This week in 1982, an Alabama sports writer did the unthinkable … or at least people thought he did

Paul "Bear" Bryant vs. LSU, 1982

Alabama football coach Paul "Bear" Bryant is shown on the sideline during a 20-10 loss to LSU in 1982 at Birmingham's Legion Field. (Photo by Manny Millan/Sports Illustrated via Getty Images) Sports Illustrated via Getty Images

EDITOR’S NOTE: This is the first in a series of stories marking the 40th anniversary of the end of the Paul “Bear” Bryant era at Alabama, which came in 1982. This story examines when signs first began to appear that Bryant’s program might be slipping and when rumors began in earnest that he might soon retire.

It took a 25-year-old outsider in his first year covering Alabama football to do what few at the time had any inclination to do — call Paul “Bear” Bryant’s bluff.

Readers of The Birmingham News on Nov. 8, 1982 — 40 years ago today — were greeted with a buzz-worthy column carrying the byline and smiling headshot of Don Kausler Jr. on Page 5C of that day’s newspaper. In his weekly Alabama beat column, Kausler appeared to suggest that it was time to take seriously rumblings by Bryant, then in his 25th year at the Crimson Tide helm and at the time the winningest coach in college football history, that he was considering hanging up his trademark fedora and moving into a long-rumored retirement.

The column, which carried the headline “It’s time for Bryant’s next move,” was published two days after Alabama lost 20-10 to LSU at Birmingham’s Legion Field. That loss came on the heels of an equally shocking 35-28 loss at Tennessee in mid-October, the Crimson Tide’s first to the Volunteers in 12 years.

Kausler’s column made reference to post-game comments the coach had made following the LSU loss, when he said the players were “entitled to better leadership than I’m giving them.” Bryant also told Kausler following the taping of his Sunday television show that he planned to discuss his future “soon” with university president Joab Thomas.

“Nobody is going to tell Bryant to quit,” Kausler wrote in his column. “It will be left to Bryant to make up his own mind. But if he is sincere about his own ineptitude, he should retire. He should retire now. Today. … One way or another, the time has come for Bryant to announce his future plans. He has hinted too long — and now too strongly — that he might not be back next season.”

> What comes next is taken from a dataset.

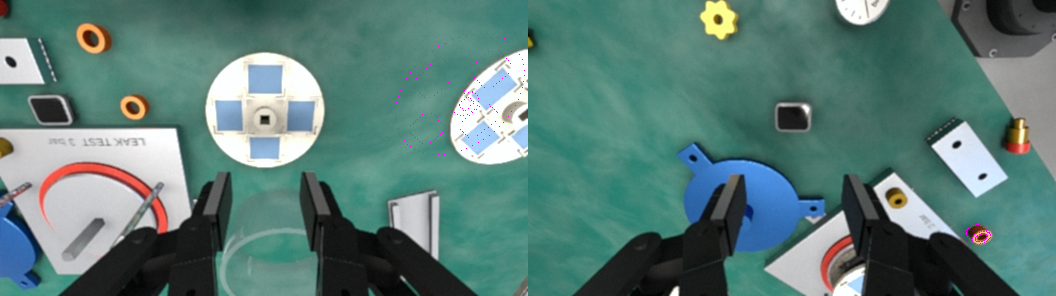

That same day, Thomas issued a statement to various media outlets, indicating he was not taking Bryant’s rumblings about retirement seriously. “I have the utmost confidence in our football team, which is undoubtedly of national caliber,” Thomas said. “And I certainly have no questions about the abilities of the winningest coach in intercollegiate football history.”

In numerous media interviews in the following days, Bryant did not exactly walk back what he’d said after the LSU game. He did say on his Tuesday night radio show that he had no plans to retire and that he hoped to be at Alabama “another 15-20 years, but I’ve got to do a better job than I’ve been doing.”

Kausler argued at the time, and continues to insist to this day, that he wasn’t calling for Bryant to step down. He was only suggesting that Bryant put an end to all the rumors once and for all and publicly announce if the 1982 season was in fact going to be his last.

Don Kausler column

Don Kausler Jr.'s column in the Nov. 8, 1982, edition of the Birmingham News was among the first in the state's largest paper to suggest it might be time for legendary Alabama coach Paul "Bear" Bryant to make a public declaration about his future. (AL.com archives)

Needless to say, Birmingham readers and Alabama fans didn’t take it that way. The Birmingham News telephone lines and the letters to the editor section were both flooded with complaints.

“The column was probably a little on the snarky side,” Kausler said. “And (subscribers) read it, but it also circulated word of mouth — one reader would read it and directly know what I wrote. But then when they would talk to somebody else about it. ‘I think this guy from The Birmingham News is saying that Bryant ought to retire.’ And that was not the case. But from what I understand, The Birmingham News switchboard blew a circuit that day. They had so many letters to the editor, that it filled an entire page.”

Kausler letters

A sampling of letters in the Birmingham News in November 1982 regarding sports writer Don Kausler Jr.'s apparent suggestion that legendary Alabama coach Paul "Bear" Bryant make a public declaration about his future. (AL.com archives)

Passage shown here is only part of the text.